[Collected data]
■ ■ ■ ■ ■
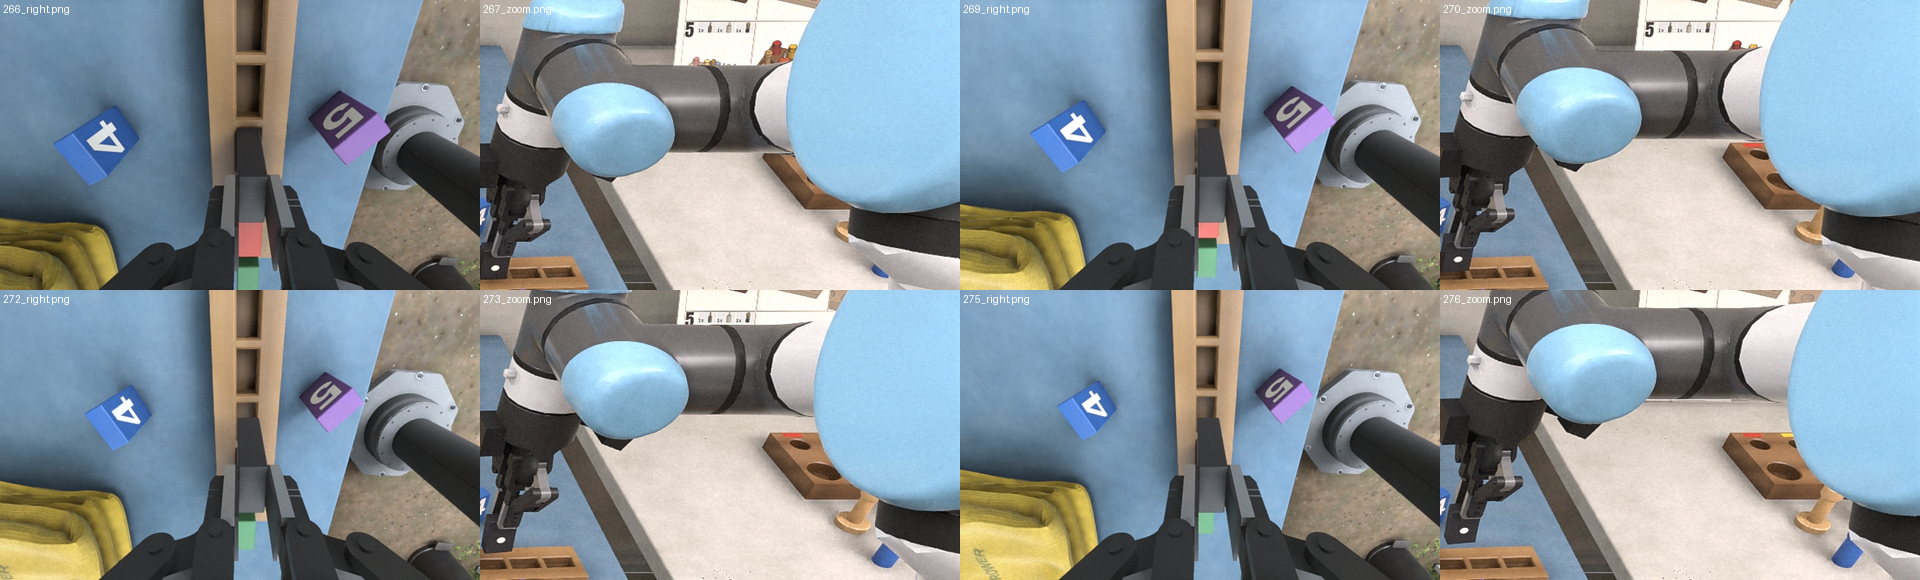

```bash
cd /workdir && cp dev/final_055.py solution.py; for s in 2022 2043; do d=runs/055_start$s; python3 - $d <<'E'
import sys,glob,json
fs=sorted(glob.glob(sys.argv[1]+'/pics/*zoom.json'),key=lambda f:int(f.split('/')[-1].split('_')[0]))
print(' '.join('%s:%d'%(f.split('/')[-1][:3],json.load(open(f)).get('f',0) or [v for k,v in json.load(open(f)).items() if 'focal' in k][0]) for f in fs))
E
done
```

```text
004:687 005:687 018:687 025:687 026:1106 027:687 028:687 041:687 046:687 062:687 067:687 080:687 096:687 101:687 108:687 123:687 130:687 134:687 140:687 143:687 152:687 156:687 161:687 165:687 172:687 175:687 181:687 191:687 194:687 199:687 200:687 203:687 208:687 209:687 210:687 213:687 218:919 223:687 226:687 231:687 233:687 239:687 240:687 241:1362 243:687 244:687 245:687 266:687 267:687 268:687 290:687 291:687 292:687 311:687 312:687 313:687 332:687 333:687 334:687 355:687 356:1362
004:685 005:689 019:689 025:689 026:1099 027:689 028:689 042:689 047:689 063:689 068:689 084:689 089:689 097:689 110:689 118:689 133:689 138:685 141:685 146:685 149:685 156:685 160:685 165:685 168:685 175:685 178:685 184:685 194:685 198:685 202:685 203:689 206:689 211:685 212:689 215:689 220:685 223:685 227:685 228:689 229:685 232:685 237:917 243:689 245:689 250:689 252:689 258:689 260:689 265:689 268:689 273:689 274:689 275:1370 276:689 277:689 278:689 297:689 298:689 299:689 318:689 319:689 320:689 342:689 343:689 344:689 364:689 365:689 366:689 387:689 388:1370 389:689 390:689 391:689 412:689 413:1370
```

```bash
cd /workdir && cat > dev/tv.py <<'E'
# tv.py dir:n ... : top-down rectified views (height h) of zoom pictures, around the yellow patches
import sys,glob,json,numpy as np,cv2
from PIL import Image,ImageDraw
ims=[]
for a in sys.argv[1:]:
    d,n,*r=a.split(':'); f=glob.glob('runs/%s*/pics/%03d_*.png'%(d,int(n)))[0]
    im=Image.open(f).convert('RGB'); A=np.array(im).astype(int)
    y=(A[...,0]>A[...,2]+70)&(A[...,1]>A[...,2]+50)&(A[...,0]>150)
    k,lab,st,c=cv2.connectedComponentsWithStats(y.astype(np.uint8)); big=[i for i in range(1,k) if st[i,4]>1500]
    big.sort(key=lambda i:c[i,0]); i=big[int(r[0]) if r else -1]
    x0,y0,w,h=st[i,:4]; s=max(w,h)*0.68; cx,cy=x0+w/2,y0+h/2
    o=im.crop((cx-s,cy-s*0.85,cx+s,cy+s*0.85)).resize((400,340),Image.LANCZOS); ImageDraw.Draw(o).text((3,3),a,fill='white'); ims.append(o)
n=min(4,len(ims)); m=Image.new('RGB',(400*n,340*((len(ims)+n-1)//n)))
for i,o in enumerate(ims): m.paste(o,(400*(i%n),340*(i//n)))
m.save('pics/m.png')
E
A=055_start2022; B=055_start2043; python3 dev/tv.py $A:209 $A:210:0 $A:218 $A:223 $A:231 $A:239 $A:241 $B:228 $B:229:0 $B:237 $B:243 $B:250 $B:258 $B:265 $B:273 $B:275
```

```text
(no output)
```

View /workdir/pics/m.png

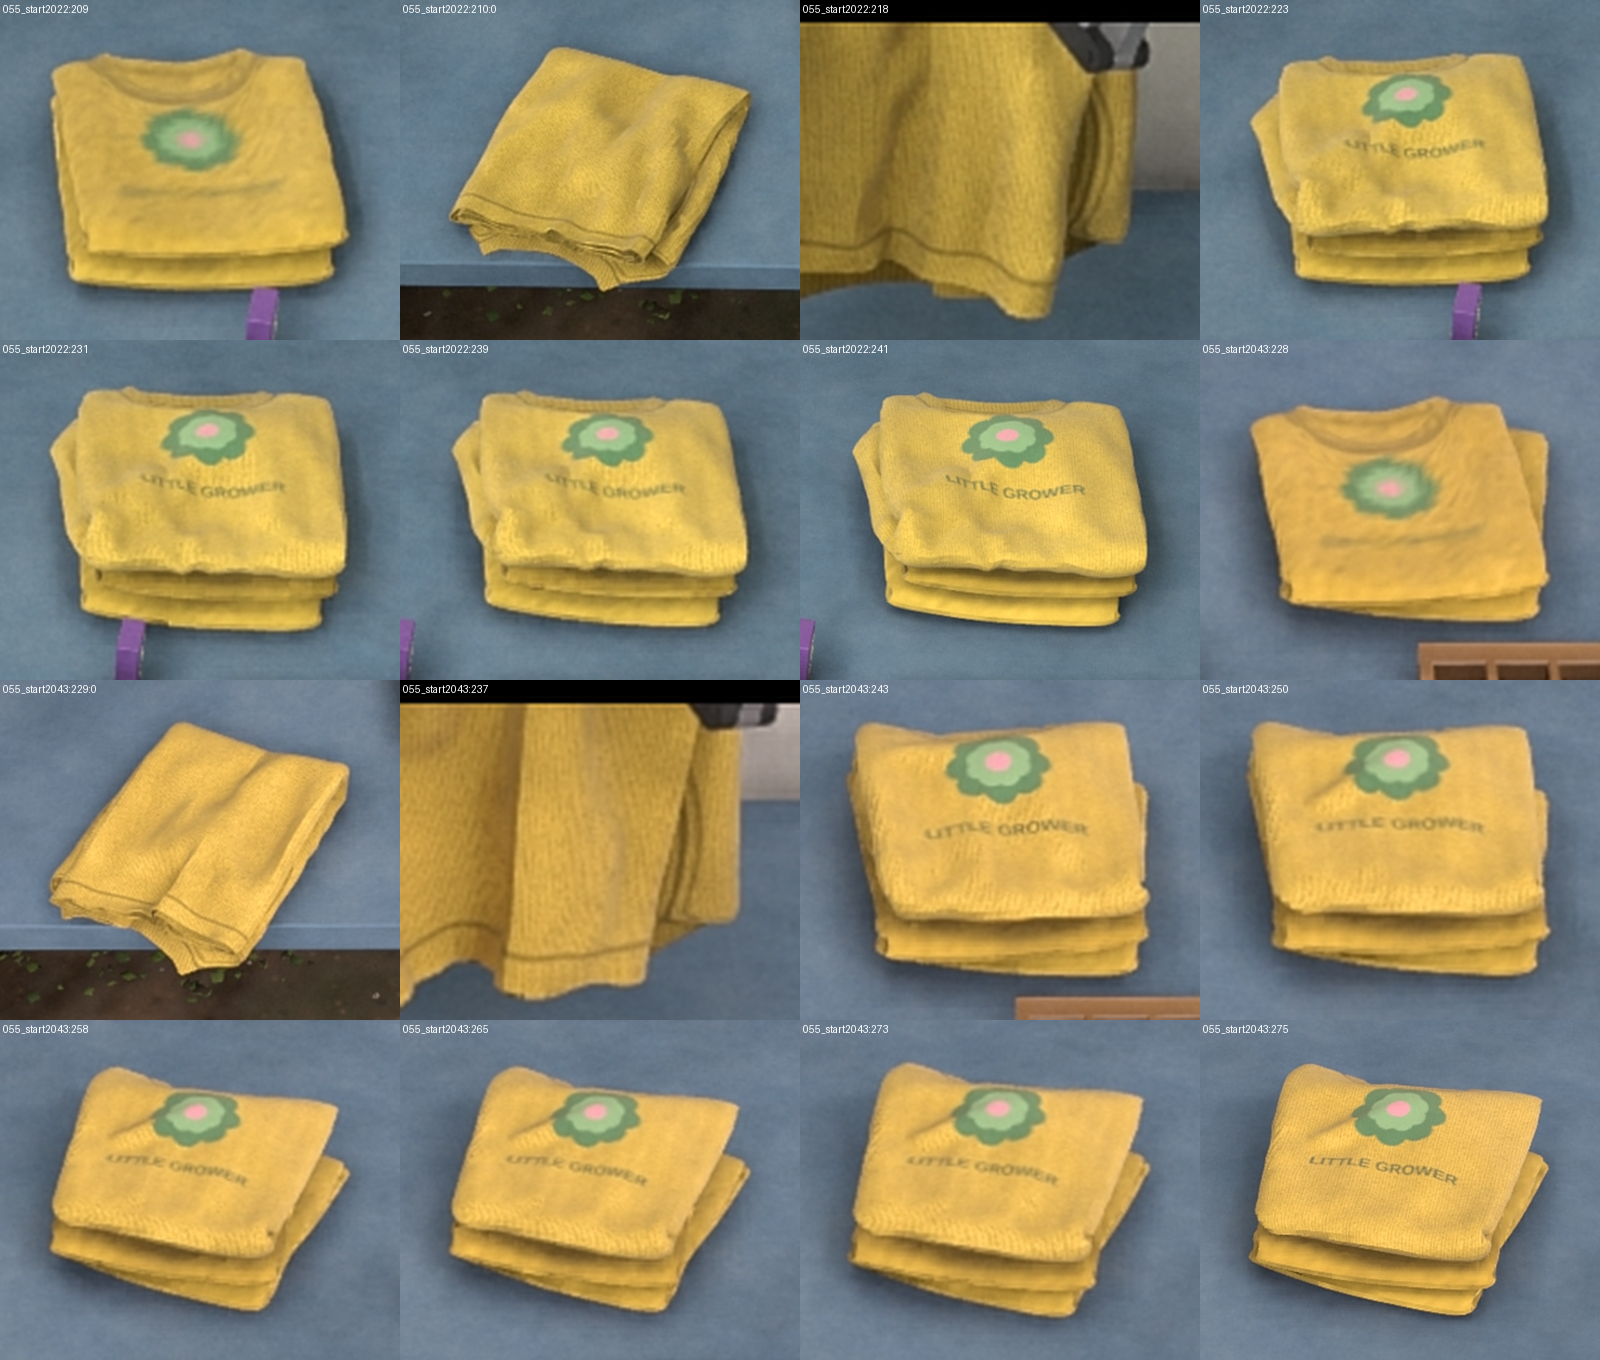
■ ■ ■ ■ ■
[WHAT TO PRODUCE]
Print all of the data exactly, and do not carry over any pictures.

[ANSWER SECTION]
```bash
cd /workdir && cp dev/final_055.py solution.py; for s in 2022 2043; do d=runs/055_start$s; python3 - $d <<'E'
import sys,glob,json
fs=sorted(glob.glob(sys.argv[1]+'/pics/*zoom.json'),key=lambda f:int(f.split('/')[-1].split('_')[0]))
print(' '.join('%s:%d'%(f.split('/')[-1][:3],json.load(open(f)).get('f',0) or [v for k,v in json.load(open(f)).items() if 'focal' in k][0]) for f in fs))
E
done
```

```text
004:687 005:687 018:687 025:687 026:1106 027:687 028:687 041:687 046:687 062:687 067:687 080:687 096:687 101:687 108:687 123:687 130:687 134:687 140:687 143:687 152:687 156:687 161:687 165:687 172:687 175:687 181:687 191:687 194:687 199:687 200:687 203:687 208:687 209:687 210:687 213:687 218:919 223:687 226:687 231:687 233:687 239:687 240:687 241:1362 243:687 244:687 245:687 266:687 267:687 268:687 290:687 291:687 292:687 311:687 312:687 313:687 332:687 333:687 334:687 355:687 356:1362
004:685 005:689 019:689 025:689 026:1099 027:689 028:689 042:689 047:689 063:689 068:689 084:689 089:689 097:689 110:689 118:689 133:689 138:685 141:685 146:685 149:685 156:685 160:685 165:685 168:685 175:685 178:685 184:685 194:685 198:685 202:685 203:689 206:689 211:685 212:689 215:689 220:685 223:685 227:685 228:689 229:685 232:685 237:917 243:689 245:689 250:689 252:689 258:689 260:689 265:689 268:689 273:689 274:689 275:1370 276:689 277:689 278:689 297:689 298:689 299:689 318:689 319:689 320:689 342:689 343:689 344:689 364:689 365:689 366:689 387:689 388:1370 389:689 390:689 391:689 412:689 413:1370
```

```bash
cd /workdir && cat > dev/tv.py <<'E'
# tv.py dir:n ... : top-down rectified views (height h) of zoom pictures, around the yellow patches
import sys,glob,json,numpy as np,cv2
from PIL import Image,ImageDraw
ims=[]
for a in sys.argv[1:]:
    d,n,*r=a.split(':'); f=glob.glob('runs/%s*/pics/%03d_*.png'%(d,int(n)))[0]
    im=Image.open(f).convert('RGB'); A=np.array(im).astype(int)
    y=(A[...,0]>A[...,2]+70)&(A[...,1]>A[...,2]+50)&(A[...,0]>150)
    k,lab,st,c=cv2.connectedComponentsWithStats(y.astype(np.uint8)); big=[i for i in range(1,k) if st[i,4]>1500]
    big.sort(key=lambda i:c[i,0]); i=big[int(r[0]) if r else -1]
    x0,y0,w,h=st[i,:4]; s=max(w,h)*0.68; cx,cy=x0+w/2,y0+h/2
    o=im.crop((cx-s,cy-s*0.85,cx+s,cy+s*0.85)).resize((400,340),Image.LANCZOS); ImageDraw.Draw(o).text((3,3),a,fill='white'); ims.append(o)
n=min(4,len(ims)); m=Image.new('RGB',(400*n,340*((len(ims)+n-1)//n)))
for i,o in enumerate(ims): m.paste(o,(400*(i%n),340*(i//n)))
m.save('pics/m.png')
E
A=055_start2022; B=055_start2043; python3 dev/tv.py $A:209 $A:210:0 $A:218 $A:223 $A:231 $A:239 $A:241 $B:228 $B:229:0 $B:237 $B:243 $B:250 $B:258 $B:265 $B:273 $B:275
```

```text
(no output)
```

View /workdir/pics/m.png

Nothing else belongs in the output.